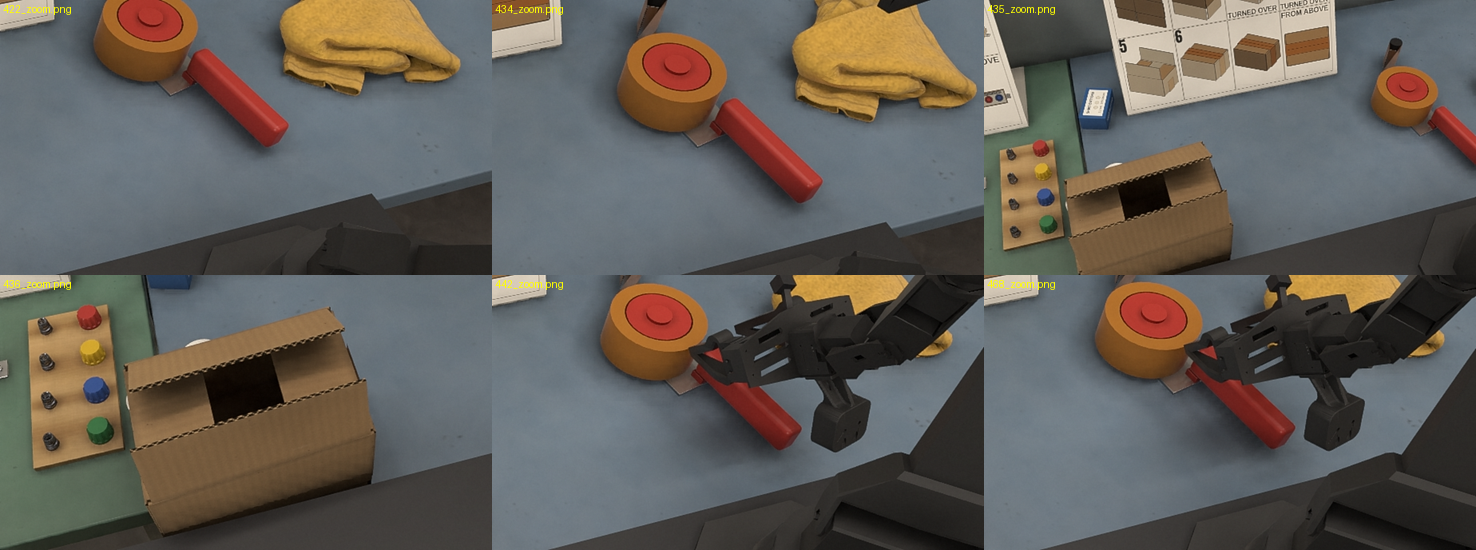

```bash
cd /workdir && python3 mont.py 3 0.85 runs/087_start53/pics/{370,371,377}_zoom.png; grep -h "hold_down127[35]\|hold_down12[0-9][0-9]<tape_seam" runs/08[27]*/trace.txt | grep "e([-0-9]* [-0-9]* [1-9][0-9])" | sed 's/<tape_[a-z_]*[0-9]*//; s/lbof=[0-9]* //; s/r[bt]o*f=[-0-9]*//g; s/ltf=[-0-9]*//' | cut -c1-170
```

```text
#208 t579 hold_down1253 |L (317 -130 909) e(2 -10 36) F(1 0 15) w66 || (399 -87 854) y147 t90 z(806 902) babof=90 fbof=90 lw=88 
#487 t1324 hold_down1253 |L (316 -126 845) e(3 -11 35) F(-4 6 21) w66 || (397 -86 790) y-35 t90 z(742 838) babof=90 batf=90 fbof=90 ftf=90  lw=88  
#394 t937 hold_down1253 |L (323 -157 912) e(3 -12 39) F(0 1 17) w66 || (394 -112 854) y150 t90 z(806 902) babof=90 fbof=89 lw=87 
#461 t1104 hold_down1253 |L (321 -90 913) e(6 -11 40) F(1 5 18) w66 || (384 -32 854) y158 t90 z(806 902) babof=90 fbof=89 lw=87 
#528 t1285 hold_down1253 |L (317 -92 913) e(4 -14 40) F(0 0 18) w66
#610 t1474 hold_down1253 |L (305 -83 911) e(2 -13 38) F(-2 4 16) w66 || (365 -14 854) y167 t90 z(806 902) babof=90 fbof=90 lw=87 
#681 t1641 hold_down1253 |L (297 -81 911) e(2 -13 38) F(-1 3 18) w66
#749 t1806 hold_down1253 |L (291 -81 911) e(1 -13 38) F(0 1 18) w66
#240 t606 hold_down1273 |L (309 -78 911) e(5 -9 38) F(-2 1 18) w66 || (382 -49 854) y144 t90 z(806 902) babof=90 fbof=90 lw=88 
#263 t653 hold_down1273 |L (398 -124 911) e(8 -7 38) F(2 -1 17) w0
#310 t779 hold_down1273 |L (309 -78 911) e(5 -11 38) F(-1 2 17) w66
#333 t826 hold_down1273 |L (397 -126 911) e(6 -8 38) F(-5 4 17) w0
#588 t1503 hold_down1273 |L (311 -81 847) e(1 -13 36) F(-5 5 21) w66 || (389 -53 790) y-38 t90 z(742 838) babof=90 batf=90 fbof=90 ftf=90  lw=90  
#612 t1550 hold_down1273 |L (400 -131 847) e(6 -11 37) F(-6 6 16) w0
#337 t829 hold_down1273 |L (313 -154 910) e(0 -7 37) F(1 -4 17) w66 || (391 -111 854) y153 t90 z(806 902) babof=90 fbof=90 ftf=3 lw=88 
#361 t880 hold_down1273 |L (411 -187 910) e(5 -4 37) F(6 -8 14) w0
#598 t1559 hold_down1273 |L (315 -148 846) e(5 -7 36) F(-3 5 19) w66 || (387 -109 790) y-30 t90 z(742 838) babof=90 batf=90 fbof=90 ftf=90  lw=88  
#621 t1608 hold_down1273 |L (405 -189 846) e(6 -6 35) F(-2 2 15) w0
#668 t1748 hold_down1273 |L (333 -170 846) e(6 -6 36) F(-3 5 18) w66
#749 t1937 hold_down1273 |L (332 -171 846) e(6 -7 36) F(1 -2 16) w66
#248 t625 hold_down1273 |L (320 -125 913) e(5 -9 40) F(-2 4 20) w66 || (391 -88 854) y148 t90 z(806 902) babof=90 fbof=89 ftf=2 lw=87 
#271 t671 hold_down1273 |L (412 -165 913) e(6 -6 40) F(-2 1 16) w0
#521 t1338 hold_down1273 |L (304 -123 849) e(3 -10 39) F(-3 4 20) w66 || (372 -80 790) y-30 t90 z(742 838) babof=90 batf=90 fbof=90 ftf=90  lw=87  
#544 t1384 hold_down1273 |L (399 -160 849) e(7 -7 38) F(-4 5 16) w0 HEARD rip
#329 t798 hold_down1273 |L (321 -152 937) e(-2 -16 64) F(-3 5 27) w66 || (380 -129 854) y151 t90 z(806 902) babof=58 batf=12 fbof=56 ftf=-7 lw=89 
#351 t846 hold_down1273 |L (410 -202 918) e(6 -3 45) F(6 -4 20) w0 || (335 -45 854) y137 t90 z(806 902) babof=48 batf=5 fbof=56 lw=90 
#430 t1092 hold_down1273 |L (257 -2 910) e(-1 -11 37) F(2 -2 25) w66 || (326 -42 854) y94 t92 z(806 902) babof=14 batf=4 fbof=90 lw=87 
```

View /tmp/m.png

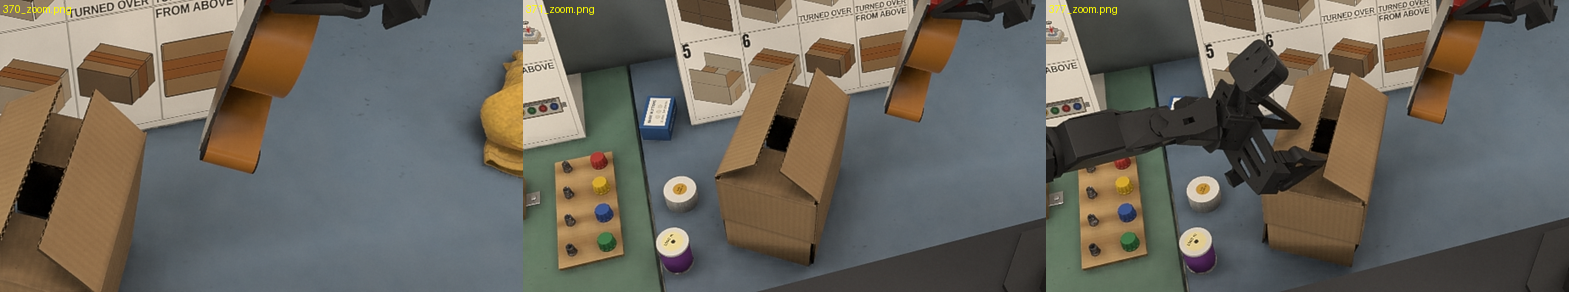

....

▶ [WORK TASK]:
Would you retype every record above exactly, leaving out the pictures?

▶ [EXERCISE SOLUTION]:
```bash
cd /workdir && python3 mont.py 3 0.85 runs/087_start53/pics/{370,371,377}_zoom.png; grep -h "hold_down127[35]\|hold_down12[0-9][0-9]<tape_seam" runs/08[27]*/trace.txt | grep "e([-0-9]* [-0-9]* [1-9][0-9])" | sed 's/<tape_[a-z_]*[0-9]*//; s/lbof=[0-9]* //; s/r[bt]o*f=[-0-9]*//g; s/ltf=[-0-9]*//' | cut -c1-170
```

```text
#208 t579 hold_down1253 |L (317 -130 909) e(2 -10 36) F(1 0 15) w66 || (399 -87 854) y147 t90 z(806 902) babof=90 fbof=90 lw=88 
#487 t1324 hold_down1253 |L (316 -126 845) e(3 -11 35) F(-4 6 21) w66 || (397 -86 790) y-35 t90 z(742 838) babof=90 batf=90 fbof=90 ftf=90  lw=88  
#394 t937 hold_down1253 |L (323 -157 912) e(3 -12 39) F(0 1 17) w66 || (394 -112 854) y150 t90 z(806 902) babof=90 fbof=89 lw=87 
#461 t1104 hold_down1253 |L (321 -90 913) e(6 -11 40) F(1 5 18) w66 || (384 -32 854) y158 t90 z(806 902) babof=90 fbof=89 lw=87 
#528 t1285 hold_down1253 |L (317 -92 913) e(4 -14 40) F(0 0 18) w66
#610 t1474 hold_down1253 |L (305 -83 911) e(2 -13 38) F(-2 4 16) w66 || (365 -14 854) y167 t90 z(806 902) babof=90 fbof=90 lw=87 
#681 t1641 hold_down1253 |L (297 -81 911) e(2 -13 38) F(-1 3 18) w66
#749 t1806 hold_down1253 |L (291 -81 911) e(1 -13 38) F(0 1 18) w66
#240 t606 hold_down1273 |L (309 -78 911) e(5 -9 38) F(-2 1 18) w66 || (382 -49 854) y144 t90 z(806 902) babof=90 fbof=90 lw=88 
#263 t653 hold_down1273 |L (398 -124 911) e(8 -7 38) F(2 -1 17) w0
#310 t779 hold_down1273 |L (309 -78 911) e(5 -11 38) F(-1 2 17) w66
#333 t826 hold_down1273 |L (397 -126 911) e(6 -8 38) F(-5 4 17) w0
#588 t1503 hold_down1273 |L (311 -81 847) e(1 -13 36) F(-5 5 21) w66 || (389 -53 790) y-38 t90 z(742 838) babof=90 batf=90 fbof=90 ftf=90  lw=90  
#612 t1550 hold_down1273 |L (400 -131 847) e(6 -11 37) F(-6 6 16) w0
#337 t829 hold_down1273 |L (313 -154 910) e(0 -7 37) F(1 -4 17) w66 || (391 -111 854) y153 t90 z(806 902) babof=90 fbof=90 ftf=3 lw=88 
#361 t880 hold_down1273 |L (411 -187 910) e(5 -4 37) F(6 -8 14) w0
#598 t1559 hold_down1273 |L (315 -148 846) e(5 -7 36) F(-3 5 19) w66 || (387 -109 790) y-30 t90 z(742 838) babof=90 batf=90 fbof=90 ftf=90  lw=88  
#621 t1608 hold_down1273 |L (405 -189 846) e(6 -6 35) F(-2 2 15) w0
#668 t1748 hold_down1273 |L (333 -170 846) e(6 -6 36) F(-3 5 18) w66
#749 t1937 hold_down1273 |L (332 -171 846) e(6 -7 36) F(1 -2 16) w66
#248 t625 hold_down1273 |L (320 -125 913) e(5 -9 40) F(-2 4 20) w66 || (391 -88 854) y148 t90 z(806 902) babof=90 fbof=89 ftf=2 lw=87 
#271 t671 hold_down1273 |L (412 -165 913) e(6 -6 40) F(-2 1 16) w0
#521 t1338 hold_down1273 |L (304 -123 849) e(3 -10 39) F(-3 4 20) w66 || (372 -80 790) y-30 t90 z(742 838) babof=90 batf=90 fbof=90 ftf=90  lw=87  
#544 t1384 hold_down1273 |L (399 -160 849) e(7 -7 38) F(-4 5 16) w0 HEARD rip
#329 t798 hold_down1273 |L (321 -152 937) e(-2 -16 64) F(-3 5 27) w66 || (380 -129 854) y151 t90 z(806 902) babof=58 batf=12 fbof=56 ftf=-7 lw=89 
#351 t846 hold_down1273 |L (410 -202 918) e(6 -3 45) F(6 -4 20) w0 || (335 -45 854) y137 t90 z(806 902) babof=48 batf=5 fbof=56 lw=90 
#430 t1092 hold_down1273 |L (257 -2 910) e(-1 -11 37) F(2 -2 25) w66 || (326 -42 854) y94 t92 z(806 902) babof=14 batf=4 fbof=90 lw=87 
```

View /tmp/m.png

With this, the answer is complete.